Family jokes
Why did the teacher yell at the orphan?
Because he didn’t do his homework.
Doctor: I will deliver the baby right away.
Dad: I would like the baby to have a liver.
My dad went to go get milk. He came back 7 years later, and we had to send him back because he got the wrong milk.
What do Bob Ross's painting and the orphanage have in common?
They're both filled with happy little accidents.
Anyone want to fuck? Cause my sisters are such cunts!
A virgin is what I called my daughter before I took that away from her.
When someone said to an orphan, "My boyfriend ghosted me," the orphan says back, "Don't worry, my parents ghosted me!" 🤣
Why can't orphans be gay?
Because they got nobody to call "daddy."
What issues don't orphans have?
Daddy issues.
I don't know, I don't have one.
The 2nd worst thing that happened to an orphan was finding out the milk man passed.
Q: What does your Mama and a slinky have in common?
A: They aren't much to look at, but you can't help cracking a smile when you see it tumbling down the stairs.

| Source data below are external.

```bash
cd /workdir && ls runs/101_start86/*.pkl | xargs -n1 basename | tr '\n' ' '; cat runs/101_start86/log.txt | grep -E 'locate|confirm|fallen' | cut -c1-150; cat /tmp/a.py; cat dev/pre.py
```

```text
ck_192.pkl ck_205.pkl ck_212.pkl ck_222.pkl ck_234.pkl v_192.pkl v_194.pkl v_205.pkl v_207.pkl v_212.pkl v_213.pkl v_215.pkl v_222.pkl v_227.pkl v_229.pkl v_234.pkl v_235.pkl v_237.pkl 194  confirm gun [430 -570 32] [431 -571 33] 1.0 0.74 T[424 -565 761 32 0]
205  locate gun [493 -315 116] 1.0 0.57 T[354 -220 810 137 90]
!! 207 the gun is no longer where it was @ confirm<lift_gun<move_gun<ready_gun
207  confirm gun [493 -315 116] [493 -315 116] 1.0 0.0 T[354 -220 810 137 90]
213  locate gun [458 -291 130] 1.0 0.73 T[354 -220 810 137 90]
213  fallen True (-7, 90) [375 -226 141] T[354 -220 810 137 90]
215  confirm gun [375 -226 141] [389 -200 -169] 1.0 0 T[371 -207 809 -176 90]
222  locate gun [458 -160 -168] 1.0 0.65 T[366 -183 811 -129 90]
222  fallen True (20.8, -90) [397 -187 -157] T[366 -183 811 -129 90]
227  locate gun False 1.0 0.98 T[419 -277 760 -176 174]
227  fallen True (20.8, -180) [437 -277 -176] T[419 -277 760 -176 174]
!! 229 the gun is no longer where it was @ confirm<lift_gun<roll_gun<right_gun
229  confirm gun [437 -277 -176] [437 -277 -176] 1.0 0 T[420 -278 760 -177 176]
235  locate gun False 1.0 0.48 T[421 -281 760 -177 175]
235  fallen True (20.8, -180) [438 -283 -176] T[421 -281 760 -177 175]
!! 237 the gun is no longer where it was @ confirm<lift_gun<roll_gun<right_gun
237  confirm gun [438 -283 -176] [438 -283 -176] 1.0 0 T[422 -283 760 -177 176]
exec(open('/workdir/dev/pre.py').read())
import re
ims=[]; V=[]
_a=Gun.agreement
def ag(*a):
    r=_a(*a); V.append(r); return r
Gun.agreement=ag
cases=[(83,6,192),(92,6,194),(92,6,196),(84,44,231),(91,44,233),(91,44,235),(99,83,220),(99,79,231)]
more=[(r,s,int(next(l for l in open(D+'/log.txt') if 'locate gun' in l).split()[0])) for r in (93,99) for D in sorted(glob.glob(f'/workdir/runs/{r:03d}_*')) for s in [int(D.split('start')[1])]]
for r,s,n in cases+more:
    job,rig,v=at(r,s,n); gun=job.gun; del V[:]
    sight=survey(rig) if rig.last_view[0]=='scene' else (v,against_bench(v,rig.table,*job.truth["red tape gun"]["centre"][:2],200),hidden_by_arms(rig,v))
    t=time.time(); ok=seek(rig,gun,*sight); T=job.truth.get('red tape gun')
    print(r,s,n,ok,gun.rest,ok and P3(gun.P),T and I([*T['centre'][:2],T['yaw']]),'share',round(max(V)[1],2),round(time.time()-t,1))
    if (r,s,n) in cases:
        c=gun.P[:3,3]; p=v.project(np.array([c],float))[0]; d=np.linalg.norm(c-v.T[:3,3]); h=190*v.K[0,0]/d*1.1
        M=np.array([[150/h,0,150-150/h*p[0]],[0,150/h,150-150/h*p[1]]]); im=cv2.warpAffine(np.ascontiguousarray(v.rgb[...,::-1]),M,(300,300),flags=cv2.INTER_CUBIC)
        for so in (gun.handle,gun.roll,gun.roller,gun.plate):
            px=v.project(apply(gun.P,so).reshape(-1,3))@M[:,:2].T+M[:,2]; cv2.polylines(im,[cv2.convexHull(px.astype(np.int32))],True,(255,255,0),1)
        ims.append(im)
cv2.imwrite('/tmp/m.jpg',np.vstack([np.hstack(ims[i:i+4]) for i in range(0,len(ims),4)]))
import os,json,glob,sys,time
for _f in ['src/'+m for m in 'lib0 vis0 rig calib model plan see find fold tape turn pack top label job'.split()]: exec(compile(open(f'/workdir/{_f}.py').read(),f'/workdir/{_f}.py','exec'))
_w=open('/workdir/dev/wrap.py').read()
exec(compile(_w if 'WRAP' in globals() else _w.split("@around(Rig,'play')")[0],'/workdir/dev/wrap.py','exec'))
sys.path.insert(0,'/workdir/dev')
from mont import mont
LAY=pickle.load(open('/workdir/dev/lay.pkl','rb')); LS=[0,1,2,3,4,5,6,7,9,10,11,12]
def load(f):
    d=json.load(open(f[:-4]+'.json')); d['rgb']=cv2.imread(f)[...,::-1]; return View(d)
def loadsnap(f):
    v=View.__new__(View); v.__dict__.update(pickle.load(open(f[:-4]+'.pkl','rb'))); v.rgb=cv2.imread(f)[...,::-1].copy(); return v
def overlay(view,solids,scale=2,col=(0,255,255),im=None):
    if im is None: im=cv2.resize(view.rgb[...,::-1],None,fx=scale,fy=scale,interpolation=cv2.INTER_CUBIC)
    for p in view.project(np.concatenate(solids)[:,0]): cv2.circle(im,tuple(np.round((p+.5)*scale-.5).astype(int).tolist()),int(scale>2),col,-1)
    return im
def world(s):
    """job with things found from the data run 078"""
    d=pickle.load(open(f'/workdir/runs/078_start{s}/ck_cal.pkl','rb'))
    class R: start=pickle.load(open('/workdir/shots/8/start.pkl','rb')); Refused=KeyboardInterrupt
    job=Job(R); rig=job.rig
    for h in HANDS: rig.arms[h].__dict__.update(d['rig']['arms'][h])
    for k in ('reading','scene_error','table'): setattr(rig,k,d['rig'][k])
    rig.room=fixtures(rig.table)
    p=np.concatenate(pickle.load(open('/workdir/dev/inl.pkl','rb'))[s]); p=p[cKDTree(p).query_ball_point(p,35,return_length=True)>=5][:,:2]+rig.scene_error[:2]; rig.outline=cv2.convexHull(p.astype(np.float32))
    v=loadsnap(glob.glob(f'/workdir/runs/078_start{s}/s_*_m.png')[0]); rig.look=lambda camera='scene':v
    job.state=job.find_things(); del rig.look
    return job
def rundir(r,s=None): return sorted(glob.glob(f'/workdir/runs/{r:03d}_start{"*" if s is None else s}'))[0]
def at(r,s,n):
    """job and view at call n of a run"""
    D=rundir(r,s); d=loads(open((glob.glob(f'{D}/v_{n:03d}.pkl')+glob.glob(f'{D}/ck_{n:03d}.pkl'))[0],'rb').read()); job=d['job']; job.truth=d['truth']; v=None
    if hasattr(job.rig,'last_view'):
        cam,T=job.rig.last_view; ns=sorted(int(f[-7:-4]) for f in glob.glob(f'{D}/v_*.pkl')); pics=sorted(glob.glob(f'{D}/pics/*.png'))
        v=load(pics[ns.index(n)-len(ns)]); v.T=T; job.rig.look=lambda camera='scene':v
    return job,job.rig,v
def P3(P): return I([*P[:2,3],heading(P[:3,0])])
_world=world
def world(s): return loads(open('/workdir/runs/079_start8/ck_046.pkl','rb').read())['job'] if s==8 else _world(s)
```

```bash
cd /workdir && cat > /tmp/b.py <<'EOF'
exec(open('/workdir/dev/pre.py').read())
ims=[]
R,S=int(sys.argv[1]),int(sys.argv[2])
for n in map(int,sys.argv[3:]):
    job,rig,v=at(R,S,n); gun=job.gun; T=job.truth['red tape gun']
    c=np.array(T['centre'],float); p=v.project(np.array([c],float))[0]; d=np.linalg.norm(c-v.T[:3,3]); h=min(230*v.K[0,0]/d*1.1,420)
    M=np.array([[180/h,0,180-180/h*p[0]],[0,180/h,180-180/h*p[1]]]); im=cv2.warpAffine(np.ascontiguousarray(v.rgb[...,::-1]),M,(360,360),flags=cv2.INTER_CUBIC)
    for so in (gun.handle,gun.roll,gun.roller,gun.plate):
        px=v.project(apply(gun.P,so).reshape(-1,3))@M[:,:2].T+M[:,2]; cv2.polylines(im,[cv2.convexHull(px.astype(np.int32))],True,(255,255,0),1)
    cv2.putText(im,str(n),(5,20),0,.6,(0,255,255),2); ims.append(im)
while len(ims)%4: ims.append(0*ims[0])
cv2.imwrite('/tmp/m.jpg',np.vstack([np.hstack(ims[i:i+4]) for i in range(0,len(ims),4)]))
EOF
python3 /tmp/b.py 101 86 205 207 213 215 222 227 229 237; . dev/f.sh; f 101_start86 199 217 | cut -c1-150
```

What do my dad and Nemo have in common? They both can’t be found.
Is your dad a magician?
Because he magically disappeared.
So you decide one day to ask your son if he wants to f**k, do you do it for 3 hours, then you realize how will I explain another pregnancy to my sterile husband?
I used to look up to my mom, but now that I am 12, I look down on her.
Why did the orphan die on the road? Because they had no one to hold their hand.
What's the best part of being an orphan?
All the chips and candy bars are family sized.
What's the difference between an orphan and an apple tree? The apples get picked.
Why did the smart orphan lose the tech competition?
The motherboard was nowhere to be found.